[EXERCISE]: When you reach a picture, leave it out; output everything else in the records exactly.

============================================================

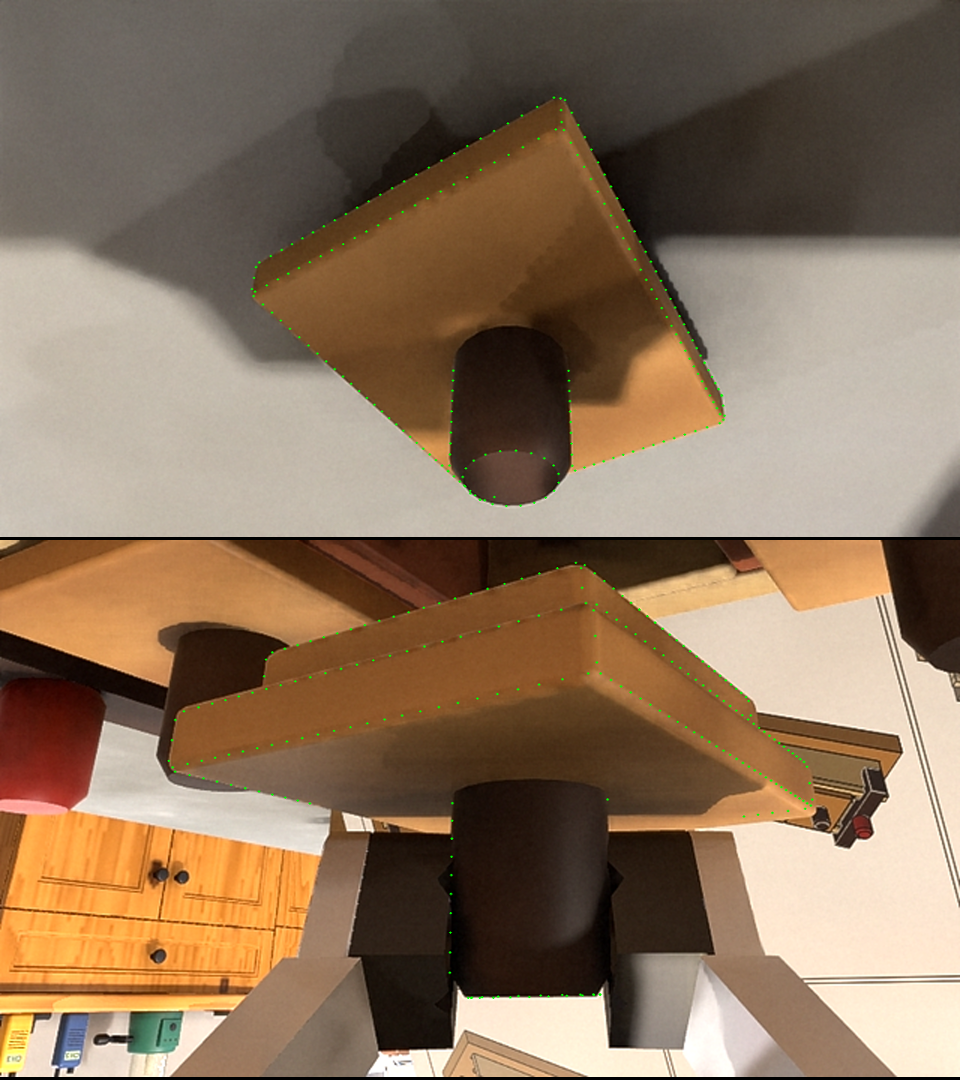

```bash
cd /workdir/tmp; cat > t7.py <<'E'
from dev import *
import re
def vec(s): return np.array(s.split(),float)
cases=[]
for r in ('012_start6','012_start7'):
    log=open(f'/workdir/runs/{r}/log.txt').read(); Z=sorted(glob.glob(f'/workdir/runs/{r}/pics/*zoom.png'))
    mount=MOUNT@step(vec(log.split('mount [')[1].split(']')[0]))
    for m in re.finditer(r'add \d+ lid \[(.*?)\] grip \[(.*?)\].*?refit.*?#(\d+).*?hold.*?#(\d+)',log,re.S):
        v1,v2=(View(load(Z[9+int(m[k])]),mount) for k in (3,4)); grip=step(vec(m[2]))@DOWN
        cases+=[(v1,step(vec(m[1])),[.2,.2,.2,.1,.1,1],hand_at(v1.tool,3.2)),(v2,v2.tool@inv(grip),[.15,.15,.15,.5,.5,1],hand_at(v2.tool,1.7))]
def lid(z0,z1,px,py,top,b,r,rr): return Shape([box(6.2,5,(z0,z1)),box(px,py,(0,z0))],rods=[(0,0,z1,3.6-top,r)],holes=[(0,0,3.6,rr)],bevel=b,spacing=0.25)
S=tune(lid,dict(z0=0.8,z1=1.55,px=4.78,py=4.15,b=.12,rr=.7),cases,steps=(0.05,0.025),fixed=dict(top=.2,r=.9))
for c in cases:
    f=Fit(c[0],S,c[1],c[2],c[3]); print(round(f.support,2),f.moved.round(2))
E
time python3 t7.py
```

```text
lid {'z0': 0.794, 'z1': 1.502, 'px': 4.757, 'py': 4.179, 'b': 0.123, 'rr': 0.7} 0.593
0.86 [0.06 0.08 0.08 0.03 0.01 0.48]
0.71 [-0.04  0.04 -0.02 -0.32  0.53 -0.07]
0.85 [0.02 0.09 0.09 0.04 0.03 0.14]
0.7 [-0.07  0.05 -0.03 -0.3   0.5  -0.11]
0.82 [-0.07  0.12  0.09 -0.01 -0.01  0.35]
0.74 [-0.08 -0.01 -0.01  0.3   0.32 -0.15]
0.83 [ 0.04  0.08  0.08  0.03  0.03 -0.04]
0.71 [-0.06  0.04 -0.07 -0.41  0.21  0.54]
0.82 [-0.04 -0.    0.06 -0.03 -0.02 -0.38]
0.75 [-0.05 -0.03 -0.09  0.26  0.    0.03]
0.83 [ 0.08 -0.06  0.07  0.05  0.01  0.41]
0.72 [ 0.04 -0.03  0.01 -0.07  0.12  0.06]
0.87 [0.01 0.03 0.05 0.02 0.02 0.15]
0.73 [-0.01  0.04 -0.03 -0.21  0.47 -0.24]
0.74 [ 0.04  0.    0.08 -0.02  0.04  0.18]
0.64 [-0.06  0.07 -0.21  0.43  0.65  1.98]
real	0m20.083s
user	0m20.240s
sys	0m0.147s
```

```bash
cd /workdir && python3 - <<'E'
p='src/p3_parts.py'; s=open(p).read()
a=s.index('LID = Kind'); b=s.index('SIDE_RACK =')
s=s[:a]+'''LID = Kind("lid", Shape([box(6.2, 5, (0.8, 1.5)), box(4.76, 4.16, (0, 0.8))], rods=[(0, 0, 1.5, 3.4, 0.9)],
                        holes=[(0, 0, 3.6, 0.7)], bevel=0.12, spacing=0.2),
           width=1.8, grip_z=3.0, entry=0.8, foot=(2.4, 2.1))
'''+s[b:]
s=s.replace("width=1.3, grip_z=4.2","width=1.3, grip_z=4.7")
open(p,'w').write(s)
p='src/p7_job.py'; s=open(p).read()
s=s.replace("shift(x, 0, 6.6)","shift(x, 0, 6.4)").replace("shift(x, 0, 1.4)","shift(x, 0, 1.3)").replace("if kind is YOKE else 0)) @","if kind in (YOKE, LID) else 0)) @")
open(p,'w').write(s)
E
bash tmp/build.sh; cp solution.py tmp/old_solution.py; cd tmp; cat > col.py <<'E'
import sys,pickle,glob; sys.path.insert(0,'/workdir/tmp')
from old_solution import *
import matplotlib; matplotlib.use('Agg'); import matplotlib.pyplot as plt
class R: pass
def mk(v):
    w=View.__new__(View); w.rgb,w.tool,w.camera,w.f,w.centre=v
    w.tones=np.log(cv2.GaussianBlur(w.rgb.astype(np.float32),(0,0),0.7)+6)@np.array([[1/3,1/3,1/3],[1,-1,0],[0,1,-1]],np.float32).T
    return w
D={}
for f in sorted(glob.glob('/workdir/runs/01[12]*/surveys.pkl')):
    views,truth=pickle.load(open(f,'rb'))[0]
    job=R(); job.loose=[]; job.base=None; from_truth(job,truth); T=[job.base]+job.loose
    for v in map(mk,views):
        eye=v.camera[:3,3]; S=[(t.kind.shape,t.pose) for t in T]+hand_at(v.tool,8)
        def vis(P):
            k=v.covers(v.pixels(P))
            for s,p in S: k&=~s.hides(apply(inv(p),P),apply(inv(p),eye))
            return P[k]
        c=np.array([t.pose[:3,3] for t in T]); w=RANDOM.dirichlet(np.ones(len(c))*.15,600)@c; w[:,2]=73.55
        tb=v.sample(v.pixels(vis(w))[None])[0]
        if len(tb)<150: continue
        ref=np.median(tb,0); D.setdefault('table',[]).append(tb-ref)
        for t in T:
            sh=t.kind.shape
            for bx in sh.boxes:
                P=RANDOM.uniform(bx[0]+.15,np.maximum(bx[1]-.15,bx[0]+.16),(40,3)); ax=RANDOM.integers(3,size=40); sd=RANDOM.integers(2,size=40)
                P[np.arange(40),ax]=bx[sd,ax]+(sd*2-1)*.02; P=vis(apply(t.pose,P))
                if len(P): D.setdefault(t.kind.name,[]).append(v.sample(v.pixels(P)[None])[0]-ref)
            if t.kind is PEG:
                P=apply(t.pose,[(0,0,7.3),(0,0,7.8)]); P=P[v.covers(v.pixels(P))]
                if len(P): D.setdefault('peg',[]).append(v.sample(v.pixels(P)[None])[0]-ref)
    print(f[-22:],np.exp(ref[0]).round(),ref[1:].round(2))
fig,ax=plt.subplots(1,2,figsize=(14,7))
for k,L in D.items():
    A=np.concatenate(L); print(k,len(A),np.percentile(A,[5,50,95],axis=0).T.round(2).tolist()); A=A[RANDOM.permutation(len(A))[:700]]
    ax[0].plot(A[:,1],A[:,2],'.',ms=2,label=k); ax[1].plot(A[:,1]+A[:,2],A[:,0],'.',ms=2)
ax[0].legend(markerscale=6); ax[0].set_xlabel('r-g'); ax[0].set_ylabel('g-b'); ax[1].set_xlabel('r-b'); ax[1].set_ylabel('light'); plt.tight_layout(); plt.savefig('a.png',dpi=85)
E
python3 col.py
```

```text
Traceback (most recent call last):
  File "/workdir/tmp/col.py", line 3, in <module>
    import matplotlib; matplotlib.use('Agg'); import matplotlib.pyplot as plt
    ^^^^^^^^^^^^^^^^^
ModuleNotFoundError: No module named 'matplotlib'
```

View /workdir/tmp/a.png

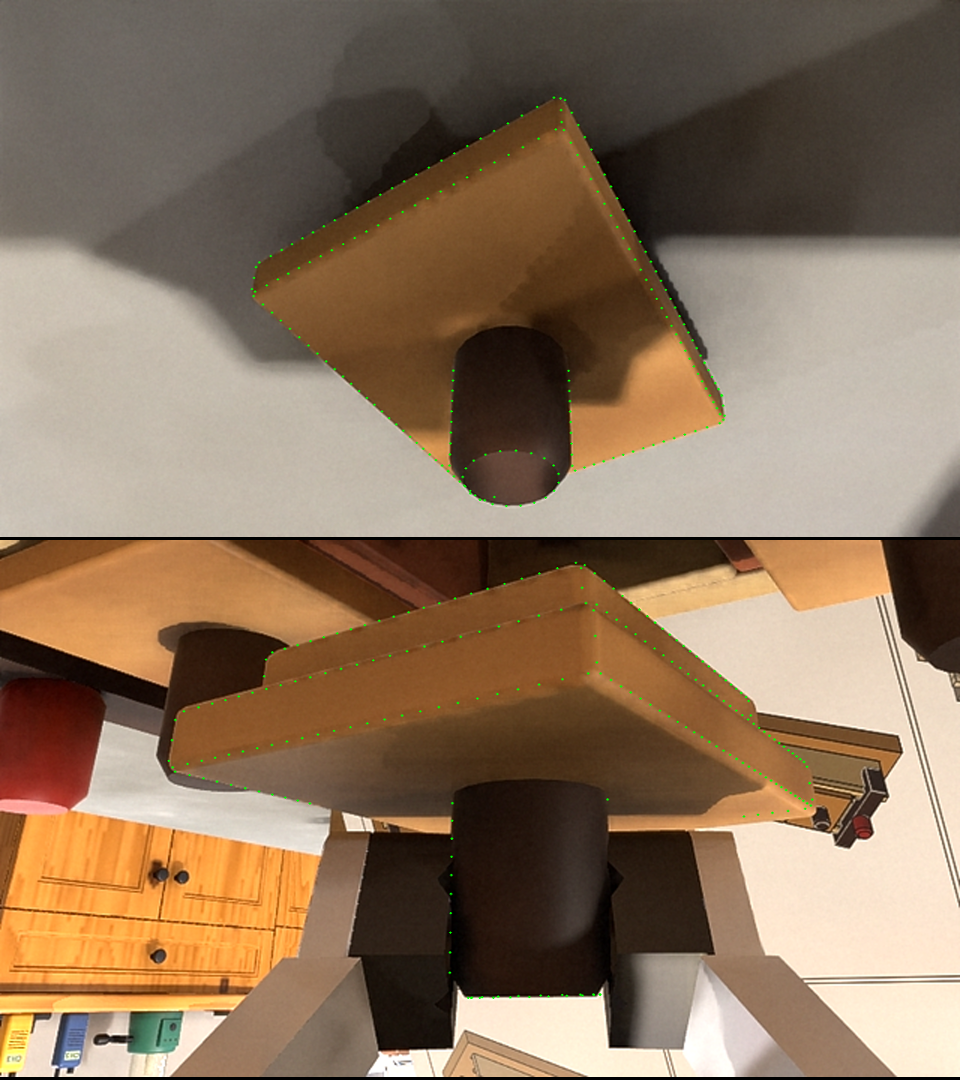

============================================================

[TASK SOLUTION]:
```bash
cd /workdir/tmp; cat > t7.py <<'E'
from dev import *
import re
def vec(s): return np.array(s.split(),float)
cases=[]
for r in ('012_start6','012_start7'):
    log=open(f'/workdir/runs/{r}/log.txt').read(); Z=sorted(glob.glob(f'/workdir/runs/{r}/pics/*zoom.png'))
    mount=MOUNT@step(vec(log.split('mount [')[1].split(']')[0]))
    for m in re.finditer(r'add \d+ lid \[(.*?)\] grip \[(.*?)\].*?refit.*?#(\d+).*?hold.*?#(\d+)',log,re.S):
        v1,v2=(View(load(Z[9+int(m[k])]),mount) for k in (3,4)); grip=step(vec(m[2]))@DOWN
        cases+=[(v1,step(vec(m[1])),[.2,.2,.2,.1,.1,1],hand_at(v1.tool,3.2)),(v2,v2.tool@inv(grip),[.15,.15,.15,.5,.5,1],hand_at(v2.tool,1.7))]
def lid(z0,z1,px,py,top,b,r,rr): return Shape([box(6.2,5,(z0,z1)),box(px,py,(0,z0))],rods=[(0,0,z1,3.6-top,r)],holes=[(0,0,3.6,rr)],bevel=b,spacing=0.25)
S=tune(lid,dict(z0=0.8,z1=1.55,px=4.78,py=4.15,b=.12,rr=.7),cases,steps=(0.05,0.025),fixed=dict(top=.2,r=.9))
for c in cases:
    f=Fit(c[0],S,c[1],c[2],c[3]); print(round(f.support,2),f.moved.round(2))
E
time python3 t7.py
```

```text
lid {'z0': 0.794, 'z1': 1.502, 'px': 4.757, 'py': 4.179, 'b': 0.123, 'rr': 0.7} 0.593
0.86 [0.06 0.08 0.08 0.03 0.01 0.48]
0.71 [-0.04  0.04 -0.02 -0.32  0.53 -0.07]
0.85 [0.02 0.09 0.09 0.04 0.03 0.14]
0.7 [-0.07  0.05 -0.03 -0.3   0.5  -0.11]
0.82 [-0.07  0.12  0.09 -0.01 -0.01  0.35]
0.74 [-0.08 -0.01 -0.01  0.3   0.32 -0.15]
0.83 [ 0.04  0.08  0.08  0.03  0.03 -0.04]
0.71 [-0.06  0.04 -0.07 -0.41  0.21  0.54]
0.82 [-0.04 -0.    0.06 -0.03 -0.02 -0.38]
0.75 [-0.05 -0.03 -0.09  0.26  0.    0.03]
0.83 [ 0.08 -0.06  0.07  0.05  0.01  0.41]
0.72 [ 0.04 -0.03  0.01 -0.07  0.12  0.06]
0.87 [0.01 0.03 0.05 0.02 0.02 0.15]
0.73 [-0.01  0.04 -0.03 -0.21  0.47 -0.24]
0.74 [ 0.04  0.    0.08 -0.02  0.04  0.18]
0.64 [-0.06  0.07 -0.21  0.43  0.65  1.98]
real	0m20.083s
user	0m20.240s
sys	0m0.147s
```

```bash
cd /workdir && python3 - <<'E'
p='src/p3_parts.py'; s=open(p).read()
a=s.index('LID = Kind'); b=s.index('SIDE_RACK =')
s=s[:a]+'''LID = Kind("lid", Shape([box(6.2, 5, (0.8, 1.5)), box(4.76, 4.16, (0, 0.8))], rods=[(0, 0, 1.5, 3.4, 0.9)],
                        holes=[(0, 0, 3.6, 0.7)], bevel=0.12, spacing=0.2),
           width=1.8, grip_z=3.0, entry=0.8, foot=(2.4, 2.1))
'''+s[b:]
s=s.replace("width=1.3, grip_z=4.2","width=1.3, grip_z=4.7")
open(p,'w').write(s)
p='src/p7_job.py'; s=open(p).read()
s=s.replace("shift(x, 0, 6.6)","shift(x, 0, 6.4)").replace("shift(x, 0, 1.4)","shift(x, 0, 1.3)").replace("if kind is YOKE else 0)) @","if kind in (YOKE, LID) else 0)) @")
open(p,'w').write(s)
E
bash tmp/build.sh; cp solution.py tmp/old_solution.py; cd tmp; cat > col.py <<'E'
import sys,pickle,glob; sys.path.insert(0,'/workdir/tmp')
from old_solution import *
import matplotlib; matplotlib.use('Agg'); import matplotlib.pyplot as plt
class R: pass
def mk(v):
    w=View.__new__(View); w.rgb,w.tool,w.camera,w.f,w.centre=v
    w.tones=np.log(cv2.GaussianBlur(w.rgb.astype(np.float32),(0,0),0.7)+6)@np.array([[1/3,1/3,1/3],[1,-1,0],[0,1,-1]],np.float32).T
    return w
D={}
for f in sorted(glob.glob('/workdir/runs/01[12]*/surveys.pkl')):
    views,truth=pickle.load(open(f,'rb'))[0]
    job=R(); job.loose=[]; job.base=None; from_truth(job,truth); T=[job.base]+job.loose
    for v in map(mk,views):
        eye=v.camera[:3,3]; S=[(t.kind.shape,t.pose) for t in T]+hand_at(v.tool,8)
        def vis(P):
            k=v.covers(v.pixels(P))
            for s,p in S: k&=~s.hides(apply(inv(p),P),apply(inv(p),eye))
            return P[k]
        c=np.array([t.pose[:3,3] for t in T]); w=RANDOM.dirichlet(np.ones(len(c))*.15,600)@c; w[:,2]=73.55
        tb=v.sample(v.pixels(vis(w))[None])[0]
        if len(tb)<150: continue
        ref=np.median(tb,0); D.setdefault('table',[]).append(tb-ref)
        for t in T:
            sh=t.kind.shape
            for bx in sh.boxes:
                P=RANDOM.uniform(bx[0]+.15,np.maximum(bx[1]-.15,bx[0]+.16),(40,3)); ax=RANDOM.integers(3,size=40); sd=RANDOM.integers(2,size=40)
                P[np.arange(40),ax]=bx[sd,ax]+(sd*2-1)*.02; P=vis(apply(t.pose,P))
                if len(P): D.setdefault(t.kind.name,[]).append(v.sample(v.pixels(P)[None])[0]-ref)
            if t.kind is PEG:
                P=apply(t.pose,[(0,0,7.3),(0,0,7.8)]); P=P[v.covers(v.pixels(P))]
                if len(P): D.setdefault('peg',[]).append(v.sample(v.pixels(P)[None])[0]-ref)
    print(f[-22:],np.exp(ref[0]).round(),ref[1:].round(2))
fig,ax=plt.subplots(1,2,figsize=(14,7))
for k,L in D.items():
    A=np.concatenate(L); print(k,len(A),np.percentile(A,[5,50,95],axis=0).T.round(2).tolist()); A=A[RANDOM.permutation(len(A))[:700]]
    ax[0].plot(A[:,1],A[:,2],'.',ms=2,label=k); ax[1].plot(A[:,1]+A[:,2],A[:,0],'.',ms=2)
ax[0].legend(markerscale=6); ax[0].set_xlabel('r-g'); ax[0].set_ylabel('g-b'); ax[1].set_xlabel('r-b'); ax[1].set_ylabel('light'); plt.tight_layout(); plt.savefig('a.png',dpi=85)
E
python3 col.py
```

```text
Traceback (most recent call last):
  File "/workdir/tmp/col.py", line 3, in <module>
    import matplotlib; matplotlib.use('Agg'); import matplotlib.pyplot as plt
    ^^^^^^^^^^^^^^^^^
ModuleNotFoundError: No module named 'matplotlib'
```

View /workdir/tmp/a.png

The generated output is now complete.